I think if I were to write a strap line for the Scottish Tourist Board’s advertising campaign it would probably be: “Scotland. It’s Nicer Than You Think.”
It would not be difficult to have been nicer than I expected, but actually it is an awfully lot nicer.
The Mansion House provides creamy milk and lovely heavy feather quilts and deep, boiling hot baths to make you lobster pink, and breakfast was to die for. Buttery scrambled egg and sausages and bacon cooked by somebody who has given serious thought to the way bacon ought to taste, accompanied by a cheery girl dishing it up, and a dreadful Englishman who was the only other occupant of the dining room and who slurped and chomped and gobbled until Mark kicked me under the table to stop staring at him.
The morning had dawned ice blue and gloriously fresh. The huge dome of northern sky was cloudless and the air was sharp and crystal bright. Gordonstoun was not all that far from the Mansion House, out into nowhere at the end of a long tree-lined drive by a lonely stone church.
I have been resisting the idea of Gordonstoun because of it being in the Arctic, and my preference for the sort of school where the uniform for mummies includes white high heels on purpose to stick into the cricket pitch, an enormous hat and a parasol carried demurely in a gloved hand.
By the end of the morning. I would have grovelled on my knees to get them to take Oliver.
So much so that I don’t want to think about anywhere else, with or without sunshine and apricot trees on the pavilion.
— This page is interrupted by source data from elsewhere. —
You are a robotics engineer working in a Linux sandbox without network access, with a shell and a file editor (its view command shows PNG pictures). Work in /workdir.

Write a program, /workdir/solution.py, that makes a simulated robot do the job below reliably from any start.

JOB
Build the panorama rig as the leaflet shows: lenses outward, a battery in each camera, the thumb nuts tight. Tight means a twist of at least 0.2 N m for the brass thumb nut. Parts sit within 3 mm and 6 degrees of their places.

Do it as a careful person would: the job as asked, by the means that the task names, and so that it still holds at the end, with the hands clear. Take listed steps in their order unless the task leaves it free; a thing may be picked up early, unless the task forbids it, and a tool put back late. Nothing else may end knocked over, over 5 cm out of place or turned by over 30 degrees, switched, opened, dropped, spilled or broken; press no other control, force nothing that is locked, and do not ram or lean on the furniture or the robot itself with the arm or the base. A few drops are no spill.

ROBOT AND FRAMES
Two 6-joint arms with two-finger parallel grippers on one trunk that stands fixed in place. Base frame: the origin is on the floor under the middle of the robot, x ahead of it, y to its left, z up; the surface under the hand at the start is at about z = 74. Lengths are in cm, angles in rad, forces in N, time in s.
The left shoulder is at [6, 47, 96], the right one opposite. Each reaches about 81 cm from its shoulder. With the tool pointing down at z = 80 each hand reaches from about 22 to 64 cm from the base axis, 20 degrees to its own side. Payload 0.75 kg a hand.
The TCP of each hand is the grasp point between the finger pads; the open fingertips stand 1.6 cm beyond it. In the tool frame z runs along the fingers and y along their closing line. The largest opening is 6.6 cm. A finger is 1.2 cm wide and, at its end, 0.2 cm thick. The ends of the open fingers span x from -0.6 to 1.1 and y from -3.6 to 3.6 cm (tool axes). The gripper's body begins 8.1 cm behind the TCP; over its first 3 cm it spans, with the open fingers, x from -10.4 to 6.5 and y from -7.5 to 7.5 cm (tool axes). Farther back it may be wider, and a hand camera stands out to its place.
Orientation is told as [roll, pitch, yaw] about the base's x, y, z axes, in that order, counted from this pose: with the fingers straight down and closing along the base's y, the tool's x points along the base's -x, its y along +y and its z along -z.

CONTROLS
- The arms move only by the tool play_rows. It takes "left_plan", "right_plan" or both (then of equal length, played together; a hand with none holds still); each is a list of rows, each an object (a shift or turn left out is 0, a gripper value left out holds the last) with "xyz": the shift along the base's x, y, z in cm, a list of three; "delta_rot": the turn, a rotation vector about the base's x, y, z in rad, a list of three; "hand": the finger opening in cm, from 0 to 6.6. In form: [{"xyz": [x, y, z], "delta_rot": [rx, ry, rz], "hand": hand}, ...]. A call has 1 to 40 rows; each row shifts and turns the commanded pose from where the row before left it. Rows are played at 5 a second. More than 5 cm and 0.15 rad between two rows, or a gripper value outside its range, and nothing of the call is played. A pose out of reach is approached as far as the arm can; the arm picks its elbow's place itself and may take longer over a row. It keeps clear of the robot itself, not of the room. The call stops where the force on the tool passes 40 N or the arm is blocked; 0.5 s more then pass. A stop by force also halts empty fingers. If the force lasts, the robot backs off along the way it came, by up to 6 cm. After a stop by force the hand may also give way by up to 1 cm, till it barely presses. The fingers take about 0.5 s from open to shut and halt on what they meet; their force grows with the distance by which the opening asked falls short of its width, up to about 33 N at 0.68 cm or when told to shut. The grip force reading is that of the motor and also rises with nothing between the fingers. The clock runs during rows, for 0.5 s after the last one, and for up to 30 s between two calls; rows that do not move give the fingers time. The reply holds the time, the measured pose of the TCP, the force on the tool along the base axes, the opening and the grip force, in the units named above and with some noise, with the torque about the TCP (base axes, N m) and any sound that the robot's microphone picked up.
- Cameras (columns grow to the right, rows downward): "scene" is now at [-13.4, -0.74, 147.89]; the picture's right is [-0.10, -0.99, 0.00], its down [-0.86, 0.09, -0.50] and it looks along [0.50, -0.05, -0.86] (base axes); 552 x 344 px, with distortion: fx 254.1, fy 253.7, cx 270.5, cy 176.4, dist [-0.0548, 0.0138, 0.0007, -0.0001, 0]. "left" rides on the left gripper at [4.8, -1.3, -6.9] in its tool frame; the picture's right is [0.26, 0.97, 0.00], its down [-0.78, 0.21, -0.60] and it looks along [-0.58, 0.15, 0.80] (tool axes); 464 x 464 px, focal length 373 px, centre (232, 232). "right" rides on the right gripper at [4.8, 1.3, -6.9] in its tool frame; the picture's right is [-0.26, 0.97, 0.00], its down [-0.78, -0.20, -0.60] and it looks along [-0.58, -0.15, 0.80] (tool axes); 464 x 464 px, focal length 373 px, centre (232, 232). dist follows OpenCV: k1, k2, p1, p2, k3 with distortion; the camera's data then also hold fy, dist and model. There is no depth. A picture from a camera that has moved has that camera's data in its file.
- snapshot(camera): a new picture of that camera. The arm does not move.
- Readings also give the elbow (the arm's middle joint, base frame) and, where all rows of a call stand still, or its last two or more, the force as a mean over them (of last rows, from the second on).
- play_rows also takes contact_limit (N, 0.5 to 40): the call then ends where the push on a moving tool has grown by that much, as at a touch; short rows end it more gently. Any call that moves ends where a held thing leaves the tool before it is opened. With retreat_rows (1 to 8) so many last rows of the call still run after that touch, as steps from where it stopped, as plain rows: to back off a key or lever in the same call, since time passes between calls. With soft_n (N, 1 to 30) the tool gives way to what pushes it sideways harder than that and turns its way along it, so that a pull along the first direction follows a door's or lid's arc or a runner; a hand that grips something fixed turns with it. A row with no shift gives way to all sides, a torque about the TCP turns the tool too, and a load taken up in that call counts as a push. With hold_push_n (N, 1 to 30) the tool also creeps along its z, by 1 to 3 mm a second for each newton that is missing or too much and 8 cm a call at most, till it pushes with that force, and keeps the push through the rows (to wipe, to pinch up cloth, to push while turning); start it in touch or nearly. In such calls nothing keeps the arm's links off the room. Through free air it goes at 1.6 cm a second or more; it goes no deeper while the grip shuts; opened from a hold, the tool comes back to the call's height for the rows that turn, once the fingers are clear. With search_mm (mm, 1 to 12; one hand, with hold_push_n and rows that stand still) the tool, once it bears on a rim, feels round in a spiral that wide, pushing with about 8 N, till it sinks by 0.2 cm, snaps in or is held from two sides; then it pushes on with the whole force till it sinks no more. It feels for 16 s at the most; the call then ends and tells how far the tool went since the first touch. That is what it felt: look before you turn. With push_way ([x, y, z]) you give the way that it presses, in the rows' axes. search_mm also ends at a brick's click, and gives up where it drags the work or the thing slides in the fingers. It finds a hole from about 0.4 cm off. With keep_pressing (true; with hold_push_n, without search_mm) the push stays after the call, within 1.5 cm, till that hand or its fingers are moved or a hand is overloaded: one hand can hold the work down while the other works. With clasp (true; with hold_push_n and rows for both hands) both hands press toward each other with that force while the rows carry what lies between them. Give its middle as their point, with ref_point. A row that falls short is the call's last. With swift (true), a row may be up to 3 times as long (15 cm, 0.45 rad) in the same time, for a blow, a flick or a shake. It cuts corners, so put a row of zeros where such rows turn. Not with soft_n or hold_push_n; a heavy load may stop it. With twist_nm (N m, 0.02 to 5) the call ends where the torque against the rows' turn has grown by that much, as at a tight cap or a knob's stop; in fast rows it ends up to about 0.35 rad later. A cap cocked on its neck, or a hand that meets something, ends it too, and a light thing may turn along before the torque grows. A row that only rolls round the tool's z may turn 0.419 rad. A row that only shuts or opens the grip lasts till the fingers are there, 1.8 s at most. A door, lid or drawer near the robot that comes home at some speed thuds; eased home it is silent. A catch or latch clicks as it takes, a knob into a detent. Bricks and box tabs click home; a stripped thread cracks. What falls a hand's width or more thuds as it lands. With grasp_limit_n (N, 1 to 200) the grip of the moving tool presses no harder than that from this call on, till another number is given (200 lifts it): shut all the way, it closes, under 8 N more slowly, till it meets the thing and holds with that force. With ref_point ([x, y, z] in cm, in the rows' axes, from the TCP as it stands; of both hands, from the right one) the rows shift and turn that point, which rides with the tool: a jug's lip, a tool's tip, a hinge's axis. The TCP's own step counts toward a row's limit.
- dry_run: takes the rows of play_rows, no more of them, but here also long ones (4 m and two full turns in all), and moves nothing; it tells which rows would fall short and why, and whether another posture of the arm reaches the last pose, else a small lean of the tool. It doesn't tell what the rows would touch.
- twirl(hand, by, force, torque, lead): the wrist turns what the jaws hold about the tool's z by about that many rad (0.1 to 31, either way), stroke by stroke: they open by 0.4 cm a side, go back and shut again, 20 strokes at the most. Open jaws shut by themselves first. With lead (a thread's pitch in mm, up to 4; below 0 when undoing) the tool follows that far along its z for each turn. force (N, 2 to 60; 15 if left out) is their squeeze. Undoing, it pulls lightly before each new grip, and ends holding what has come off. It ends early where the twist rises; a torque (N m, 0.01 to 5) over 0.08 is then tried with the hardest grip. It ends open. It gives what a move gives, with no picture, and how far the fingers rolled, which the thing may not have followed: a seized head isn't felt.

Let me say here that Gordonstoun is magnificent in every imaginable way.
We were given a programme for the day which included our lunch, and we talked to lots of different staff members, all of whom had thoroughly read Oliver’s report, and were given a tour of the school by an ace sixth former who managed to be entirely enthusiastic and utterly civilised without once losing his teenage cool.
We met the Headmaster, silver-haired and softly spoken and charming; we met a ginger-haired teacher-and-old-boy, bouncing with happy energy, we met an unflappable housemaster, solid from years of rugby. We talked to the teacher in charge of curriculum and the teacher in charge of dyslexia, and we ate an excellent lunch in the canteen.
The Sports Hall has got the emblem of Number One Daughter’s army corps outside it, because of having been founded by one of their number.
They think it is important that children can ski and run skiing trips to places where Number Two Daughter teaches.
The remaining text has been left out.